What is the percent proportion?
The percent proportion is the equation part / whole = percent / 100. It expresses the idea that a part of a whole corresponds to a percent out of one hundred. Because it is a single equation with three quantities, knowing any two of them lets you solve for the third. This solver does exactly that: tell it which value is unknown, supply the other two, and it returns the missing number along with all three quantities for a quick sanity check.
How to use it
Choose what you are solving for — the part, the whole, or the percent. Then enter the two values you already know. The field you are solving for can be left blank; it will be recomputed. Press calculate to see the answer and the completed proportion.
The formula explained
Starting from \( \frac{\text{part}}{\text{whole}} = \frac{\text{percent}}{100} \), cross-multiplying gives \( 100 \cdot \text{part} = \text{whole} \cdot \text{percent} \).
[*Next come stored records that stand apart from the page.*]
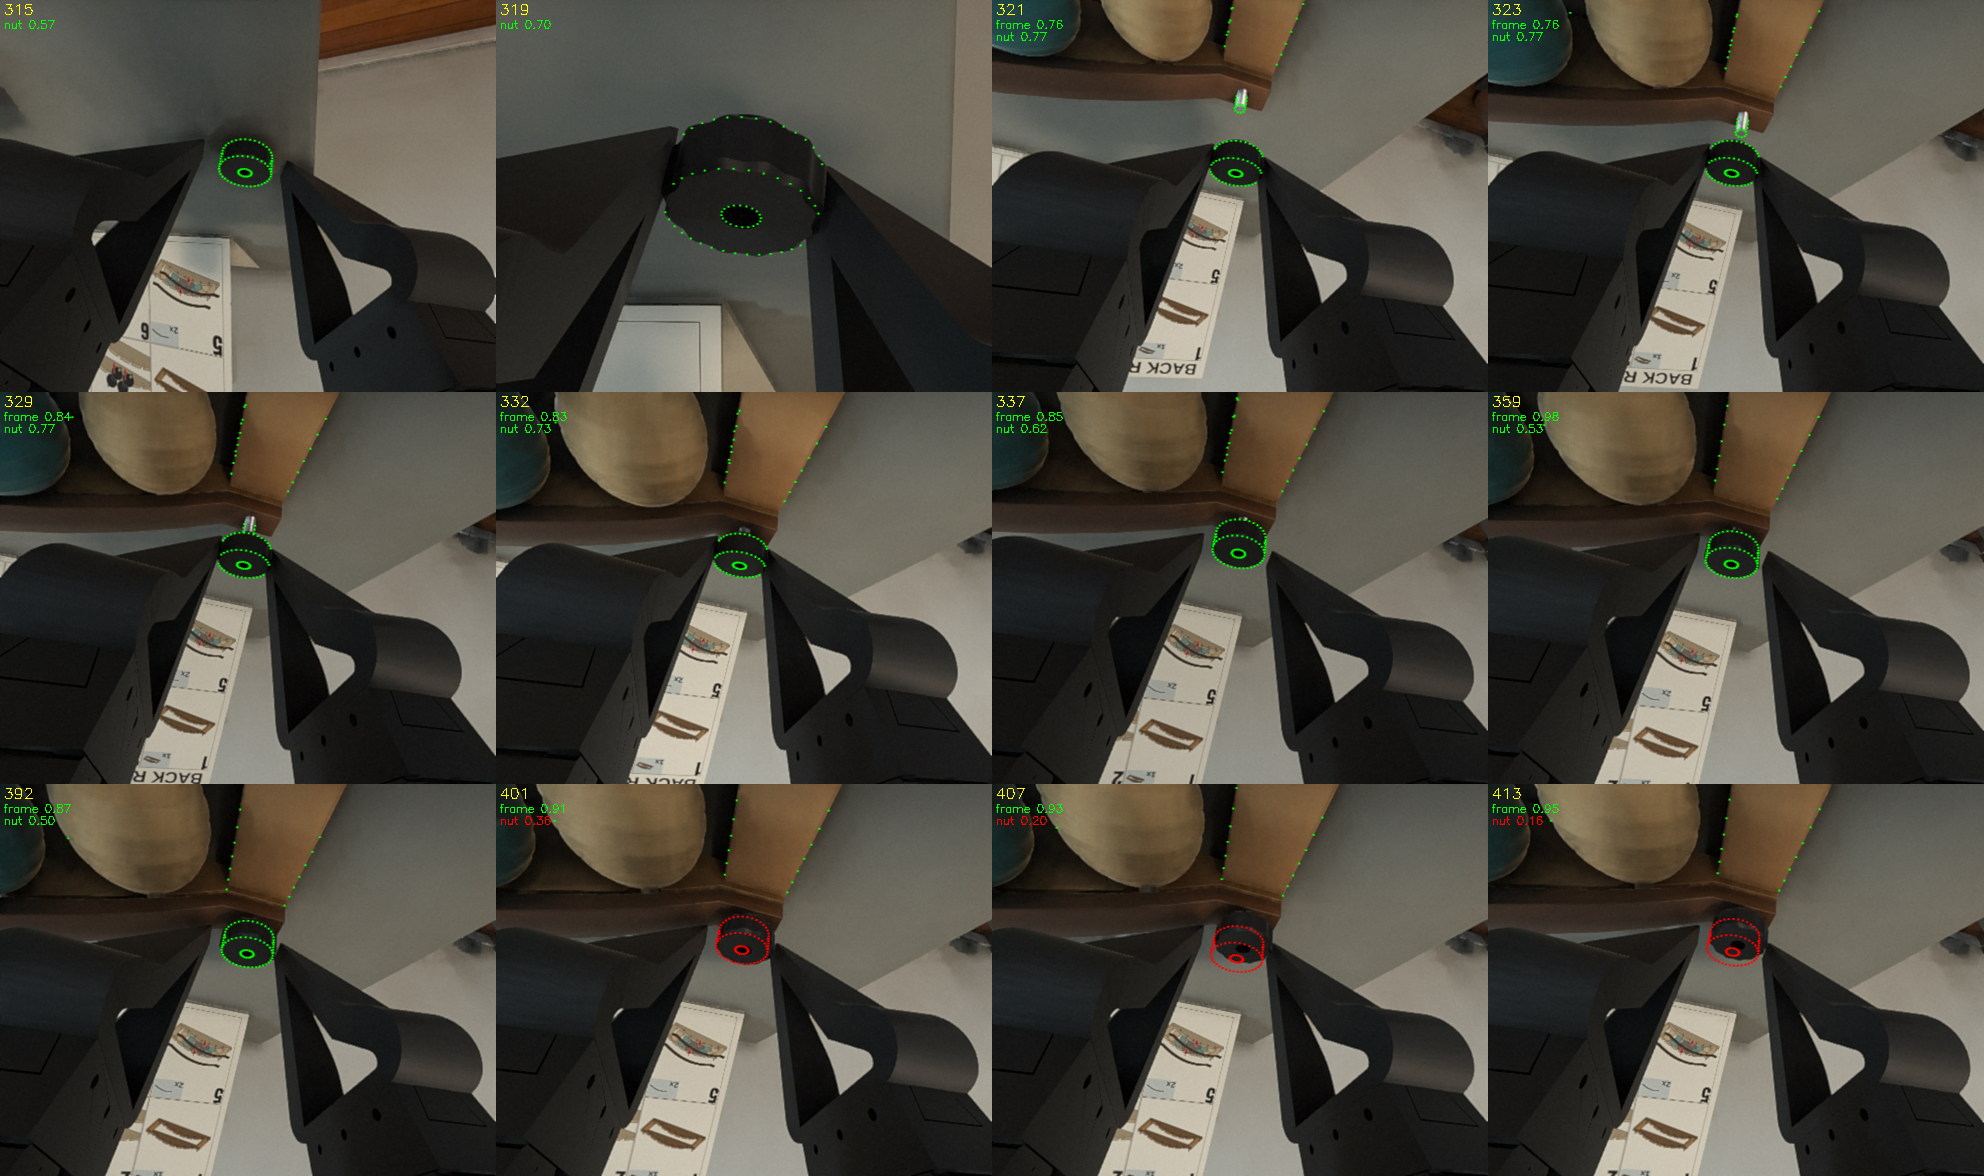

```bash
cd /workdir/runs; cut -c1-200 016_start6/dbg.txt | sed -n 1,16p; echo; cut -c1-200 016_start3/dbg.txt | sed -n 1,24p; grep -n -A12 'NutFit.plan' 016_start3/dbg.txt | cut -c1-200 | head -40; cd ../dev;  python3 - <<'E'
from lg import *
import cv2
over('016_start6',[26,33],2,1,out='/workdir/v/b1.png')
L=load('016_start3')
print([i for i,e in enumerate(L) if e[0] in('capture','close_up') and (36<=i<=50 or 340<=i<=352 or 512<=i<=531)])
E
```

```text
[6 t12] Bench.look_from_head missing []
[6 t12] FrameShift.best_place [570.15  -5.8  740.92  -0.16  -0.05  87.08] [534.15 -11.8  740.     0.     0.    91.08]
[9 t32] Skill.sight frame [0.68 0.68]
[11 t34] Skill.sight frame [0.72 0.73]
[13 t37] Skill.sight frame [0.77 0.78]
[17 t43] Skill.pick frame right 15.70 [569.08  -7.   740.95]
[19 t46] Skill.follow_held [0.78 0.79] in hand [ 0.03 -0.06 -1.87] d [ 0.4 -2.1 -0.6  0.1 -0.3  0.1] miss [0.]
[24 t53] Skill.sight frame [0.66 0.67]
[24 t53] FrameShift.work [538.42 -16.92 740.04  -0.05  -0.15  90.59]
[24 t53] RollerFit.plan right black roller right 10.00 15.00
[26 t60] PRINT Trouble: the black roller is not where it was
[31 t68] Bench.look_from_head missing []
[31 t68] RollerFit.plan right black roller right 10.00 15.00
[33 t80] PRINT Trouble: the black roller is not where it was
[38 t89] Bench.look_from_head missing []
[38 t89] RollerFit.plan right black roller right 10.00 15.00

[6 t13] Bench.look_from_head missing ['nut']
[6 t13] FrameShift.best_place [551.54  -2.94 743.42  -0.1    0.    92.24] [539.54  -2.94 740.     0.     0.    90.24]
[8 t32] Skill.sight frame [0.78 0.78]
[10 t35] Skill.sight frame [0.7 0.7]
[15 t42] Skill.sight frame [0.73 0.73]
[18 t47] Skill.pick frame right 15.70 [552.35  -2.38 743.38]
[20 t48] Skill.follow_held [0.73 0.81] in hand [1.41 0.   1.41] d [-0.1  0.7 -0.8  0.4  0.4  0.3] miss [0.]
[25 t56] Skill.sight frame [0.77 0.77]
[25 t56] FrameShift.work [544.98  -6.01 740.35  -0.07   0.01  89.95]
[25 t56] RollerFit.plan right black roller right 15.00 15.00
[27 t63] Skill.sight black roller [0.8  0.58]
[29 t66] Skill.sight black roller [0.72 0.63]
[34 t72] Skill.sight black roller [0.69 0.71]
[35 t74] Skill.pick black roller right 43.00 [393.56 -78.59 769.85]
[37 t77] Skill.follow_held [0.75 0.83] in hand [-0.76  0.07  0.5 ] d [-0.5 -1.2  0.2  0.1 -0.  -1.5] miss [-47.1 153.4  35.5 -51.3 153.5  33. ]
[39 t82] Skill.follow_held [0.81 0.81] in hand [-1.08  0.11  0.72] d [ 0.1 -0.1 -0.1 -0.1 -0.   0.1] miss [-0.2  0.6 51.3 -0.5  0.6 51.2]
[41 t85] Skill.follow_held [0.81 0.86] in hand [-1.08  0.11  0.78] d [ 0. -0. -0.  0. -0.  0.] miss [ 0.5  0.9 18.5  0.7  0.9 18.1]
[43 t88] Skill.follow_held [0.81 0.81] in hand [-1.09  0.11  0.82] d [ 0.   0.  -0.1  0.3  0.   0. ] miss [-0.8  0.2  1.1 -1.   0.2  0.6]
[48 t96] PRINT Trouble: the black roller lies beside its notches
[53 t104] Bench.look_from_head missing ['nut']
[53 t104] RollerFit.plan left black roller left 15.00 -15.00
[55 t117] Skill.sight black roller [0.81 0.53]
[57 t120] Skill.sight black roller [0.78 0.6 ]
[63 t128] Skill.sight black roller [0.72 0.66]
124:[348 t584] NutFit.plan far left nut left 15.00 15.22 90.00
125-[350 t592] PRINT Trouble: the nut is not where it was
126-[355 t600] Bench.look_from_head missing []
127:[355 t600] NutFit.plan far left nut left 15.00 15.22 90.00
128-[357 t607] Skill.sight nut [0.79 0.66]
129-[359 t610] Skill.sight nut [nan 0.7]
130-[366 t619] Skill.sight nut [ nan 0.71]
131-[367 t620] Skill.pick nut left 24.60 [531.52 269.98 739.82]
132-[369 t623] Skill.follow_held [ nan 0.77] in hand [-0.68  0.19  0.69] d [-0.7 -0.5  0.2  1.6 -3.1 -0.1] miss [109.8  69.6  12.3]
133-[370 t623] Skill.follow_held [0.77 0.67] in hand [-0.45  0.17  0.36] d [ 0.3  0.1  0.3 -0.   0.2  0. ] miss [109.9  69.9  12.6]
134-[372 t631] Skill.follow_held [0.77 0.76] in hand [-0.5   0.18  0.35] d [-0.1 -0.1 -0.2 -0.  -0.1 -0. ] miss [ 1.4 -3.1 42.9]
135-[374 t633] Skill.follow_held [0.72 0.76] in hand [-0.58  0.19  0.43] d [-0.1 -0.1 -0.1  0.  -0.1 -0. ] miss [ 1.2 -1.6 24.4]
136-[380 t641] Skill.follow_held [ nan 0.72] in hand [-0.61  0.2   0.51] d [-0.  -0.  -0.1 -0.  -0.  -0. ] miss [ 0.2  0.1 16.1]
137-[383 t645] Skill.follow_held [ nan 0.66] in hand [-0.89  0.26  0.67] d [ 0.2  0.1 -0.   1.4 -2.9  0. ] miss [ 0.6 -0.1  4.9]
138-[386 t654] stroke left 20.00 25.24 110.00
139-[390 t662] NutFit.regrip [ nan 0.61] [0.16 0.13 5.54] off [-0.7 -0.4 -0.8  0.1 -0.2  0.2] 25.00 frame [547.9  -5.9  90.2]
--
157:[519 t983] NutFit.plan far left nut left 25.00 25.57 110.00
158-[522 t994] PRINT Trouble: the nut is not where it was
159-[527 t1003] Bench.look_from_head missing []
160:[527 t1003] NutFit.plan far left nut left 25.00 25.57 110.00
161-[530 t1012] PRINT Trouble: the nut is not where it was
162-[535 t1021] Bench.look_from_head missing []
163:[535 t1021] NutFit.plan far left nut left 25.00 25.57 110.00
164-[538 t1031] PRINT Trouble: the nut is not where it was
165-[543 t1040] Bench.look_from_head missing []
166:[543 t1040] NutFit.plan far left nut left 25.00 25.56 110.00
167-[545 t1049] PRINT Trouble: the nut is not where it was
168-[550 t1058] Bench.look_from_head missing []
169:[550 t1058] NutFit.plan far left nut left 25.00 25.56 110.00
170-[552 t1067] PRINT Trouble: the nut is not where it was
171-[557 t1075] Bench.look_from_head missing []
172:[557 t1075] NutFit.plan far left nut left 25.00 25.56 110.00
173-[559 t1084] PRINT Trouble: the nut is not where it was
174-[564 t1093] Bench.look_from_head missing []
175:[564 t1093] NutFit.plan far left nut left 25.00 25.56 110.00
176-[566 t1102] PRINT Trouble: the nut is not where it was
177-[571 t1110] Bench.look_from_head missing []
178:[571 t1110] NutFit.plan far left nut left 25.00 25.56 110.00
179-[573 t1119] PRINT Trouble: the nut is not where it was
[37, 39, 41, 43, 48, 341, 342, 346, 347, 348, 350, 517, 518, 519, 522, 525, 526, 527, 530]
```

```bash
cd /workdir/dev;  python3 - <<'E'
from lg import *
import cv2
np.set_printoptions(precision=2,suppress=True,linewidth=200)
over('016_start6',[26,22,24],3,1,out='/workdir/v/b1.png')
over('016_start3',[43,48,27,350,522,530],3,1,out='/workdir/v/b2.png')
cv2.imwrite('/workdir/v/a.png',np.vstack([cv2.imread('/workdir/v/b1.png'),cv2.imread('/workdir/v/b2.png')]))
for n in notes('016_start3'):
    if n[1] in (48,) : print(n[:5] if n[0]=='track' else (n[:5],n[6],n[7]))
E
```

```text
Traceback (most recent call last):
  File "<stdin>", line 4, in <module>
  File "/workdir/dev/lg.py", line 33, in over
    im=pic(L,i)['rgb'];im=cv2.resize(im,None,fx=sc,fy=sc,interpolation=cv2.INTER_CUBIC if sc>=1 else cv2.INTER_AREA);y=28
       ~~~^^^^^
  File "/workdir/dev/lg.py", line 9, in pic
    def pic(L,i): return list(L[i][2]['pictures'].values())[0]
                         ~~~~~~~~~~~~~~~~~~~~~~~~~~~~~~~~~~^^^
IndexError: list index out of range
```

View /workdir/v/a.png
From there you isolate whichever variable is unknown:
$$\text{part} = \frac{\text{whole} \cdot \text{percent}}{100}, \quad \text{whole} = \frac{100 \cdot \text{part}}{\text{percent}}, \quad \text{percent} = \frac{100 \cdot \text{part}}{\text{whole}}$$To avoid division errors, the solver guards against a zero whole (when finding percent) and a zero percent (when finding the whole).
Worked example
Suppose 30 students out of a class passed an exam and that represents 25% of the class. To find the whole class size, set part = 30 and percent = 25. Then
$$\text{whole} = \frac{100 \times 30}{25} = 120 \text{ students}$$Check: \( \frac{30}{120} = 0.25 = \frac{25}{100} \). Correct.
FAQ
What if I know the part and whole? Solve for percent: \( \text{percent} = \frac{\text{part}}{\text{whole}} \times 100 \).
Can the part be larger than the whole? Yes — that simply yields a percent greater than 100, which is valid.
Why does it return 0 when percent is blank while solving for the whole? Dividing by a zero percent is undefined, so the solver returns 0 as a safe placeholder; enter a nonzero percent for a real answer.